Uebbing explicou que, historicamente, a yoga é considerada uma disciplina espiritual hinduísta, sobretudo, porque esta religião “popularizou a prática e a considera sua, sendo expressão de culto a várias divindades”.

“Há algumas diferenças fundamentais entre o hinduísmo e o cristianismo. Vamos nos concentrar nas maiores. As diferenças básicas são o politeísmo (muitos deuses) contra o monoteísmo (um só Deus); e a aniquilação do eu para a busca da ‘unidade com a criação’ oposta a um Deus que se aniquilou a si mesmo para se entregar totalmente às suas criaturas”.

A blogueira indicou que praticar yoga, sendo católico, “não é tentar integrar uma bonita tradição cultural ou forma de arte no culto”, mas “significa a adoração de outros deuses. E existe um só Deus”.

“Ele é o Deus de Isaac e Abraão e o seu Filho unigênito é Jesus Cristo. Praticar outra forma de adoração é quebrar o Primeiro Mandamento”, acrescentou.

A postura da Igreja

Uebbing explicou que a Igreja Católica considera a yoga uma parte da espiritualidade da Nova Era ou New Age.

Do mesmo modo, recomendou um documento do Pontifício Conselho para a Cultura e do Pontifício Conselho para o Diálogo Inter-religioso: “Jesus Cristo portador da água da vida”, recomendado pelo então Cardeal Ratzinger, atual Papa Emérito Bento XVI.

No documento, na secção 2.1, indica-se que “entre as tradições que confluem na Nova Era, pode-se enumerar: as antigas práticas ocultas do Egito, a cabala, o gnosticismo cristão primitivo, o sufismo, as tradições dos druídas, o cristianismo celta, a alquimia medieval, o hermetismo renascentista, o budismo zen, a yoga etc.”.

E novamente na seção 2.134, detalha que “a yoga, o zen, a meditação transcendental e os exercícios tântricos conduzem a uma experiência de plenitude do eu ou iluminação”.

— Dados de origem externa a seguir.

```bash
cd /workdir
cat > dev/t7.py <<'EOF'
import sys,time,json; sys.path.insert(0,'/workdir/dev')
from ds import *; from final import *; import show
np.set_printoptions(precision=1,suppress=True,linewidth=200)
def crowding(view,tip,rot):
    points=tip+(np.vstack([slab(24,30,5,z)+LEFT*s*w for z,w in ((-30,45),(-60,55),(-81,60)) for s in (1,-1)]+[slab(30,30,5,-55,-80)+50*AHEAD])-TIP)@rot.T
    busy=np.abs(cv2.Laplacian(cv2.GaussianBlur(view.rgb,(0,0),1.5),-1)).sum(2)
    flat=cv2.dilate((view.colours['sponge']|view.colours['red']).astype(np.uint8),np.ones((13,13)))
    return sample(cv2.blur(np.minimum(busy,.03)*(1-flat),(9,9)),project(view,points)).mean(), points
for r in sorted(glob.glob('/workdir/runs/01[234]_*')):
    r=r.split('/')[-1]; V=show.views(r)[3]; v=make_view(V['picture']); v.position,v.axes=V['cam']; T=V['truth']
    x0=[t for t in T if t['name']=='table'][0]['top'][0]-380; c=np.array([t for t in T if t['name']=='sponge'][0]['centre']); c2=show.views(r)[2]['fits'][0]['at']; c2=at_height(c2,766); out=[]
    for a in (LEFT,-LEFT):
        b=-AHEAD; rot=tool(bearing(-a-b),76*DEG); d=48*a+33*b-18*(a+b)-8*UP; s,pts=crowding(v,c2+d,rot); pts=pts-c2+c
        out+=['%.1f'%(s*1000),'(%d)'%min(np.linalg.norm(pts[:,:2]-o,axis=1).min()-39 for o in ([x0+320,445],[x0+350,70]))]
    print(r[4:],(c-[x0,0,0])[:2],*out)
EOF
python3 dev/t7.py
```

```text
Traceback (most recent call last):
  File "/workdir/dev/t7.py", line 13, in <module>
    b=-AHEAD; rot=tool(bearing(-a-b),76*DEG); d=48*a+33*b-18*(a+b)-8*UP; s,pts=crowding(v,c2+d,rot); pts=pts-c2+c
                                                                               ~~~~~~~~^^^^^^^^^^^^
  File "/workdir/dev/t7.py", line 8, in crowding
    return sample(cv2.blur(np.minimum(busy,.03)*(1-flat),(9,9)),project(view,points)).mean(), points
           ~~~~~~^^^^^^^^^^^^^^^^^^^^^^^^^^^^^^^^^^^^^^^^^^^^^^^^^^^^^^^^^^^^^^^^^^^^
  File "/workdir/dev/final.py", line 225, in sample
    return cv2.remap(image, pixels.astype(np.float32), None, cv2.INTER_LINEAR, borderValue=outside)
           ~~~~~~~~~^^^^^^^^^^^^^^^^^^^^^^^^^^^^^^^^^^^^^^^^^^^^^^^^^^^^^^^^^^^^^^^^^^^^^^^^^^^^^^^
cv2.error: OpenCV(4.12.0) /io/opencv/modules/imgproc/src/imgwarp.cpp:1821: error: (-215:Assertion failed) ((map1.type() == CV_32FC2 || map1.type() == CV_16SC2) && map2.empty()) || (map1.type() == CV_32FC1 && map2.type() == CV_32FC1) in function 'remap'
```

Finalmente, Uebbing afirmou ter lido vários comentários (alguns mais confiáveis do que outros) atribuídos ao falecido ex-exorcista da Diocese de Roma, o Pe. Gabriele Amorth, nos quais explicitou a identificação da yoga com a atividade demoníaca.

“Eu li esse documento do Vaticano e descobri outras fontes, incluindo este documento do Vaticano de 1989: Carta aos Bispos sobre alguns aspectos da Meditação Cristã, que menciona a yoga em uma nota final”, concluiu.